Portuguese among Europe’s least happy

in News · 23-03-2017 14:22:00 · 5 Comments
Portuguese among Europe’s least happy

Portugal is the fourth least happy country in Europe, according to a new UN global study into happiness and well-being.

Released at the start of this week to mark World Happiness Day, the World Happiness Report 2017 ranked Portugal 89th in a list of 155 countries, and found it to be the fourth least happy in Europe.
The report aims to explore happiness and well-being levels in countries around the world based on fundamental factors such as trust in government and social welfare.
Within Europe, only Bosnia-Herzegovina, Macedonia and Bulgaria were less happy countries than Portugal.
Norway and Denmark were at the top of the table, followed by Iceland and Switzerland, while countries such as Syria, Tanzania and the Central African Republic were at the bottom.
According to the World Happiness Report, “all of the top four countries rank highly on all the main factors found to support happiness: caring, freedom, generosity, honesty, health, income and good governance.

“Their averages are so close that small changes can re-order the rankings from year to year. Norway moves to the top of the ranking despite weaker oil prices. It is sometimes said that Norway achieves and maintains its high happiness not because of its oil wealth, but in spite of it.
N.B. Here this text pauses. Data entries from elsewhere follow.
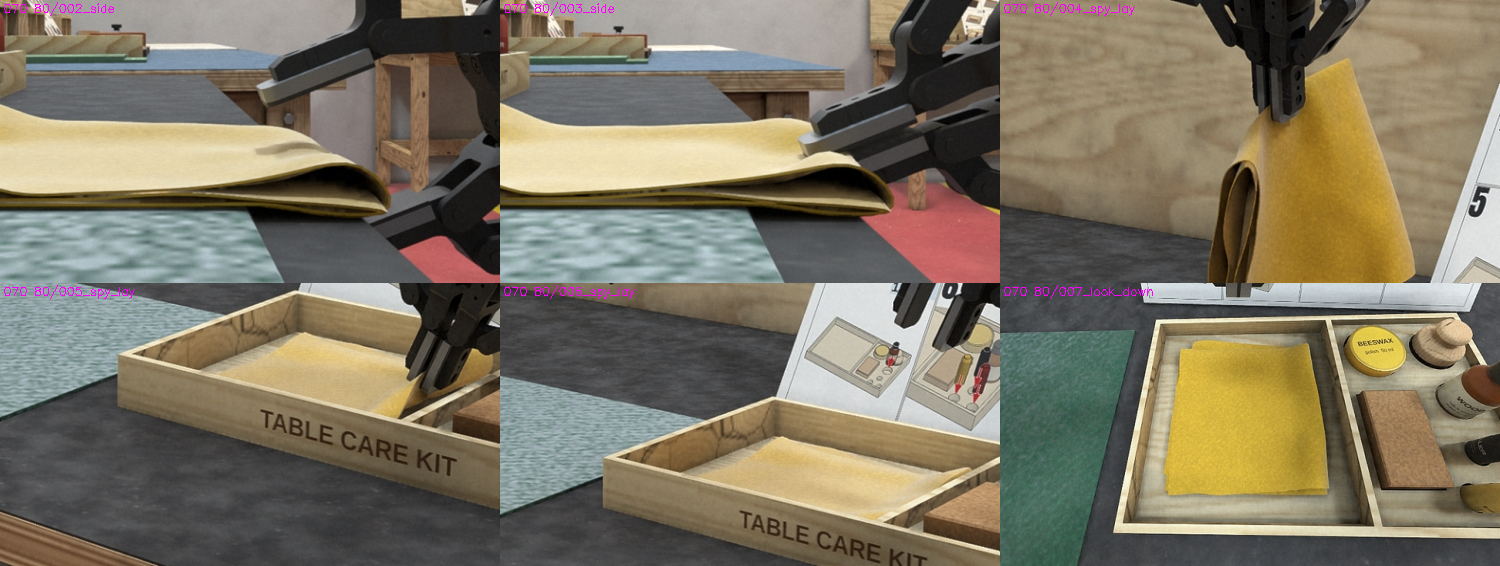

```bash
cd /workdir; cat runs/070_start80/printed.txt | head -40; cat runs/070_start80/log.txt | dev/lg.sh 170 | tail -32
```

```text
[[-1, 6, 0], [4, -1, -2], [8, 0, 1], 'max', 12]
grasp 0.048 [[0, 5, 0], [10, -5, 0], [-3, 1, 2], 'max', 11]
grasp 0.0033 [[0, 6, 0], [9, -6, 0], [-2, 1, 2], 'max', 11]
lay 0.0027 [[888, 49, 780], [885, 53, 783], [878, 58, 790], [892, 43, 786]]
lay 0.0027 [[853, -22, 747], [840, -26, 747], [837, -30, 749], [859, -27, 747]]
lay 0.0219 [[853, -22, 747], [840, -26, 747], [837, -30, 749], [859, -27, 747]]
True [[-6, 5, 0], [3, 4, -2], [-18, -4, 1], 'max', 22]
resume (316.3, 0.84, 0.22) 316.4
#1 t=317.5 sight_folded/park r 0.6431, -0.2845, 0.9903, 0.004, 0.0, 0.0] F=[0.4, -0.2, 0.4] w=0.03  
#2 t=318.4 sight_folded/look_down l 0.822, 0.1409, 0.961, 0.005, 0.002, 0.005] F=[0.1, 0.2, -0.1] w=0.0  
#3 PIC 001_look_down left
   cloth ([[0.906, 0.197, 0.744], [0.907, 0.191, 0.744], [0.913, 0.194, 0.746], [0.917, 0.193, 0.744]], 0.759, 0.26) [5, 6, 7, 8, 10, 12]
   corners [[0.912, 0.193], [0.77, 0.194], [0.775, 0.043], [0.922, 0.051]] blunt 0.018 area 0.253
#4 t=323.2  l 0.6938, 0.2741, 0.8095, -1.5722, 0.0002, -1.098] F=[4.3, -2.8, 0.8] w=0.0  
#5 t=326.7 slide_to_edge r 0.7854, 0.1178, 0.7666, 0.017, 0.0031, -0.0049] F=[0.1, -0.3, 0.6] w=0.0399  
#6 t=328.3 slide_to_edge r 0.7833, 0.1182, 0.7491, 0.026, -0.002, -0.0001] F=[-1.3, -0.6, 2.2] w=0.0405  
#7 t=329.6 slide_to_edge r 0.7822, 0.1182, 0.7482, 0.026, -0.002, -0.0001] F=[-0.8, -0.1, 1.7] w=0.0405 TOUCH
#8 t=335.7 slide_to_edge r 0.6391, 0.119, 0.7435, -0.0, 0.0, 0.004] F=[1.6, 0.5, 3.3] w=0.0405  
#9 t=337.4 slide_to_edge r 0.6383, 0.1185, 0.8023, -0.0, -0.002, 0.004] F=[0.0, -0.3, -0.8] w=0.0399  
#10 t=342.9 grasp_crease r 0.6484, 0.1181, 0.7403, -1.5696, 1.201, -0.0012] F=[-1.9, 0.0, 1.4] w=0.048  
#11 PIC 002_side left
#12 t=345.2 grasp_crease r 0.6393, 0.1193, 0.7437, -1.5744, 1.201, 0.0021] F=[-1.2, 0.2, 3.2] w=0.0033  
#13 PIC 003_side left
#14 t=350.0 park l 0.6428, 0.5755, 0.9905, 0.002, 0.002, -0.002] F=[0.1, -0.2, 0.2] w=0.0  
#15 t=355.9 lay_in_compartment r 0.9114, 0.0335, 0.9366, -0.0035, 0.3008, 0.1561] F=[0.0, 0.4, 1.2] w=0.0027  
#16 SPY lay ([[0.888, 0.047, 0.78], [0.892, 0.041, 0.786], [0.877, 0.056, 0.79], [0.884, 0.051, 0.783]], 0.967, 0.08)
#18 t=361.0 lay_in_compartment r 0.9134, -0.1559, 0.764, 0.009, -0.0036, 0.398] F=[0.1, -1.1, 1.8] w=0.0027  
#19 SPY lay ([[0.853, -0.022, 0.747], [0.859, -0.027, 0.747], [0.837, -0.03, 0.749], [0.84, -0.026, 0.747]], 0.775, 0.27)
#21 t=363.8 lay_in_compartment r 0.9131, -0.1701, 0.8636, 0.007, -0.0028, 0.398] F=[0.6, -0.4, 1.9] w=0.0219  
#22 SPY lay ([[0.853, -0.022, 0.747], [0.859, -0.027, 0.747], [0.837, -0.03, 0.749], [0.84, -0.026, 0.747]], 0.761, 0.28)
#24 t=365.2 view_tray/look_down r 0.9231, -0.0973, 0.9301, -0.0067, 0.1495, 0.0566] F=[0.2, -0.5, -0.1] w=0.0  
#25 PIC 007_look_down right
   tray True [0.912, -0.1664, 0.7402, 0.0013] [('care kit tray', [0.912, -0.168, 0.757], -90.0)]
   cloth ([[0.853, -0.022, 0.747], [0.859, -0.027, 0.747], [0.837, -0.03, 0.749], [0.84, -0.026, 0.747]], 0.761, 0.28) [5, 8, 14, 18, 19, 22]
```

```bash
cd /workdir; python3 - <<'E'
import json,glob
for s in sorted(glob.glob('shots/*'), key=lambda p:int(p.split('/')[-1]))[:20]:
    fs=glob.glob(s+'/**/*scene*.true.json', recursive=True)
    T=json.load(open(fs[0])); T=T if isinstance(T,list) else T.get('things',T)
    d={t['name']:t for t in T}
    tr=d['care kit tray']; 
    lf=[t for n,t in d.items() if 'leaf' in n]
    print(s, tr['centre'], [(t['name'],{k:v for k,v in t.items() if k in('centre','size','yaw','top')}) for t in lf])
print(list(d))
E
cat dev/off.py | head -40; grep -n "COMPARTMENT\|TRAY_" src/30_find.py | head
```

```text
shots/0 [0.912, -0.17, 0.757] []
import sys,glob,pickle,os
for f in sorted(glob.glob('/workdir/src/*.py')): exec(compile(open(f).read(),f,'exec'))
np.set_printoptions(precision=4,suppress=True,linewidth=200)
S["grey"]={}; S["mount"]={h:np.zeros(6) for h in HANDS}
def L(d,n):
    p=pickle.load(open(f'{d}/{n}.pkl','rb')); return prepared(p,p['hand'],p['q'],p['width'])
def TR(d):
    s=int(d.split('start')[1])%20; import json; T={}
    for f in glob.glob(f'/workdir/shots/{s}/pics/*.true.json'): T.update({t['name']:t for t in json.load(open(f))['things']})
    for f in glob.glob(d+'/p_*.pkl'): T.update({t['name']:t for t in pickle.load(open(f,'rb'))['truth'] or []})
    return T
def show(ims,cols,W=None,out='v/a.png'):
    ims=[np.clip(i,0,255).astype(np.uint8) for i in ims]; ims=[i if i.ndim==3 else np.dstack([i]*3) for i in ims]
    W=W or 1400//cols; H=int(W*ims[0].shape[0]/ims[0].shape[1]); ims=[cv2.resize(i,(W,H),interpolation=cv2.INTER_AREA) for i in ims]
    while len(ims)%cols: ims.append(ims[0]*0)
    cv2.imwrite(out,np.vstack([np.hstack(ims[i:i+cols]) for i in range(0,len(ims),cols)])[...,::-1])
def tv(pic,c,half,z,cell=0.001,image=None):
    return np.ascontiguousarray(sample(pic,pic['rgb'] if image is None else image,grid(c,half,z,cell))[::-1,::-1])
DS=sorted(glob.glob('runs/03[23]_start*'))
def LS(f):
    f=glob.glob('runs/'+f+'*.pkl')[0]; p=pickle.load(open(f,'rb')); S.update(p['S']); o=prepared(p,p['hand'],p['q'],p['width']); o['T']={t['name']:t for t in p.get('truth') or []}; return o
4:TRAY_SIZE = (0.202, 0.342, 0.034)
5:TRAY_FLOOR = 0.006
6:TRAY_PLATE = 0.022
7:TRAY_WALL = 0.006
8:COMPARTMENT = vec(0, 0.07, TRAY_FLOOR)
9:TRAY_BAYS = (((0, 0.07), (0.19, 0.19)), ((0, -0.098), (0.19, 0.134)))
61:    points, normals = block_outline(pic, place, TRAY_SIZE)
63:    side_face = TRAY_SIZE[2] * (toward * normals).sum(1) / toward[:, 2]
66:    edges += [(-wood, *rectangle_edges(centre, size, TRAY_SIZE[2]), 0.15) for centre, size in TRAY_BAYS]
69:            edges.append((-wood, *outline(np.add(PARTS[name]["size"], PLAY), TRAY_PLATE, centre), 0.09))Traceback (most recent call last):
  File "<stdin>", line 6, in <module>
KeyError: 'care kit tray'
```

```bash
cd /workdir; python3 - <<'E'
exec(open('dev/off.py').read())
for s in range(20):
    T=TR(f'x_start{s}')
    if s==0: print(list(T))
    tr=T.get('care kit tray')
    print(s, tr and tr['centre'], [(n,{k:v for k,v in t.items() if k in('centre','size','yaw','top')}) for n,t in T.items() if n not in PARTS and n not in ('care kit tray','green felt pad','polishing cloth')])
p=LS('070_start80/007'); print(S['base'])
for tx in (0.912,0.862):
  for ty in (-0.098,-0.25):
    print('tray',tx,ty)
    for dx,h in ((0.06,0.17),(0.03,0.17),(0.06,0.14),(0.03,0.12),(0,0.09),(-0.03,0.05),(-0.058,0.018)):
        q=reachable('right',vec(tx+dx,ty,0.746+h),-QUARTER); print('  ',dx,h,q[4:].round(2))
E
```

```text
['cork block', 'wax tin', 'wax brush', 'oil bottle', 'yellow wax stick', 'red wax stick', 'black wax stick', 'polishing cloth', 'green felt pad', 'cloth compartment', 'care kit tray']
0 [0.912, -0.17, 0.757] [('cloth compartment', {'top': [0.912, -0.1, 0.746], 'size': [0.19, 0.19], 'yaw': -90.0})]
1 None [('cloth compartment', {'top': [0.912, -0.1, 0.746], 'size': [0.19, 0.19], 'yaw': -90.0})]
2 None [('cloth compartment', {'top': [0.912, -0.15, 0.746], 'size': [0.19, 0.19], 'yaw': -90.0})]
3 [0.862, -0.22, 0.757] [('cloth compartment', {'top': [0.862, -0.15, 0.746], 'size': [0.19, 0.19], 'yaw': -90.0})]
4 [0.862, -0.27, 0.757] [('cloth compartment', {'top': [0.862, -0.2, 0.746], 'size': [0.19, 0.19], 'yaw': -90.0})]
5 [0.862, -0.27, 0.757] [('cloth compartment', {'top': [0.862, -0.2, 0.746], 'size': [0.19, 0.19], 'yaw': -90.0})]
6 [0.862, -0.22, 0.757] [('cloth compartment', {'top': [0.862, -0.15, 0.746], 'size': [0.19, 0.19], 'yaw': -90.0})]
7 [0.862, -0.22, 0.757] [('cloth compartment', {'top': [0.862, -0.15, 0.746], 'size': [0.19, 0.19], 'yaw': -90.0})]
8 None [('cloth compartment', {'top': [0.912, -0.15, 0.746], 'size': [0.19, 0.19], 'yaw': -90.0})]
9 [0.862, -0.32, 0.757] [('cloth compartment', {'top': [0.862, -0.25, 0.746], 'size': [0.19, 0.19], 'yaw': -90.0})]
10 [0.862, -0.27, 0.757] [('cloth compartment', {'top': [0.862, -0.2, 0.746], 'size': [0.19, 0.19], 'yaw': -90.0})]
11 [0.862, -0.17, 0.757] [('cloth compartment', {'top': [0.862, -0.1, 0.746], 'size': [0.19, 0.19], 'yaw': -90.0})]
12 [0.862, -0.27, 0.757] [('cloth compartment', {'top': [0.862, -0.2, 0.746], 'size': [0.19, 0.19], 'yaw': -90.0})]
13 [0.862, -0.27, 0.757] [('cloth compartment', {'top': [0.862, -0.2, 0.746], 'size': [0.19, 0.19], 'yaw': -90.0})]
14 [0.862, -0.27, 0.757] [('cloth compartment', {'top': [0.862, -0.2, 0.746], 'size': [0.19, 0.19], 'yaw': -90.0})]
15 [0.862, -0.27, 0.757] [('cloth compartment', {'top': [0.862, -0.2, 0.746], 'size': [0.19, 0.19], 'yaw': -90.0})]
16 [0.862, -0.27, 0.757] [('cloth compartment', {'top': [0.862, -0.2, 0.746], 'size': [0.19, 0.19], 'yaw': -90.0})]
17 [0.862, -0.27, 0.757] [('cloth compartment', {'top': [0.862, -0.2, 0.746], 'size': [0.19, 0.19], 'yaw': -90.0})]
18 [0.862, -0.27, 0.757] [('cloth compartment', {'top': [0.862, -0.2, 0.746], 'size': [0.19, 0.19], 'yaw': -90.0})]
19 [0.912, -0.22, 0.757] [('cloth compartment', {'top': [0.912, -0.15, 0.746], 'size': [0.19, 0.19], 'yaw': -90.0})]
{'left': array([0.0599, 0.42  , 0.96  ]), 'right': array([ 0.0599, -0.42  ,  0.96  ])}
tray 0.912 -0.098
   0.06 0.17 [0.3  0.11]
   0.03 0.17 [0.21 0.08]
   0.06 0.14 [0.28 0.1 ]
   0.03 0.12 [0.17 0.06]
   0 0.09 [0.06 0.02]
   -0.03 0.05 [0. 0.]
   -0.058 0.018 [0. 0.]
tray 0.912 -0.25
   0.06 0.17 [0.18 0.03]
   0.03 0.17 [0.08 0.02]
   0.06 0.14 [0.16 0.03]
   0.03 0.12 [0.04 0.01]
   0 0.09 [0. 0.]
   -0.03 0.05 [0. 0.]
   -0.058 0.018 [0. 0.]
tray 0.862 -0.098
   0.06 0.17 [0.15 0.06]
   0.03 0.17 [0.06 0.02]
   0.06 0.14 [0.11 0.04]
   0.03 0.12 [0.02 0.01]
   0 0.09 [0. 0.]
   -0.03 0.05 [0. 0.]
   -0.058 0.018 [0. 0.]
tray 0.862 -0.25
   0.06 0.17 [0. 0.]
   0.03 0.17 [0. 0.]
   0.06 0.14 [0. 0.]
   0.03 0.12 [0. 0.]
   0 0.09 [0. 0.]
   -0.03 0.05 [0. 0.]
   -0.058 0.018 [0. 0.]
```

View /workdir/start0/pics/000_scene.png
By choosing to produce its oil slowly, and investing the proceeds for the future rather than spending them in the present, Norway has insulated itself from the boom and bust cycle of many other resource-rich economies. To do this successfully requires high levels of mutual trust, shared purpose, generosity and good governance, all factors that help to keep Norway and other top countries where they are in the happiness rankings.”
It goes on to explain that all of the other countries in the top ten also have high values in all six of the key variables used to explain happiness differences among countries and through time – income, healthy life expectancy, having someone to count on in times of trouble, generosity, freedom and trust, with the latter measured by the absence of corruption in business and
“Here too there has been some shuffling of ranks among closely grouped countries, with this year’s rankings placing Finland in 5th place, followed by the Netherlands, Canada, New Zealand, and Australia and Sweden tied for the 9th position, having the same 2014-2016 score to three decimals.”
Compiled by the United Nations’ Sustainable Development Network and financed by the Ernesto Illy Foundation, the World Happiness Index is based on average results from six key indicators – GDP per capita, social support, average life expectancy, freedom to make life decisions, generosity and the perception of corruption – over a three-year period.
Over one thousand people from 150 different countries are surveyed annually to achieve the results, which are classified on a scale of 0 to 10, regarding quality of life.
Launched for the first time in Portugal in 2012, the report shows this country has gradually dropped down the ranking; in 2013 it dropped from 73rd to 85th, and then to 89th position this year.
As newspaper Público, which ran the report in-depth, surmised, “the Portuguese last year experienced a year of some conquests but their overall perception of happiness has diminished.”
The report explained, the distance between the top ten classified countries and the bottom ten is explained above all by the GDP per capita and social support.
Taking a wider look at the bigger picture, it concludes people in China are no happier now than they were 25 years ago; much of Africa is struggling, and happiness has fallen in American.


The report should not include GDP. Equating money with happiness is a mentally ill outlook.

by Frank Rier from USA on 22-03-2019 01:06:00

Yet, strangely, the Brits are only happy when they're IN Portugal, spending money on alcohol, women or (in my case as I am a woman) sardines and chips!

by Jill from UK on 29-03-2017 02:52:00

Tony B from USA, If they was spending all their money on women and alcohol the sad times would be far and few between,so maybe its the fact of not having money to do so is the cause to be 4th least happy. The UK is only higher because no one doing the survey could be bothered to stand in the street in the cold and rain.

by troy from UK on 26-03-2017 10:00:00

Clearly when they did the survey they left out thje UK

by 2.sugars.in.my.tea from Algarve on 26-03-2017 07:28:00

How can you not be happy when you're spending all your money on women and alcohol? Just ask the Dutch finance minister.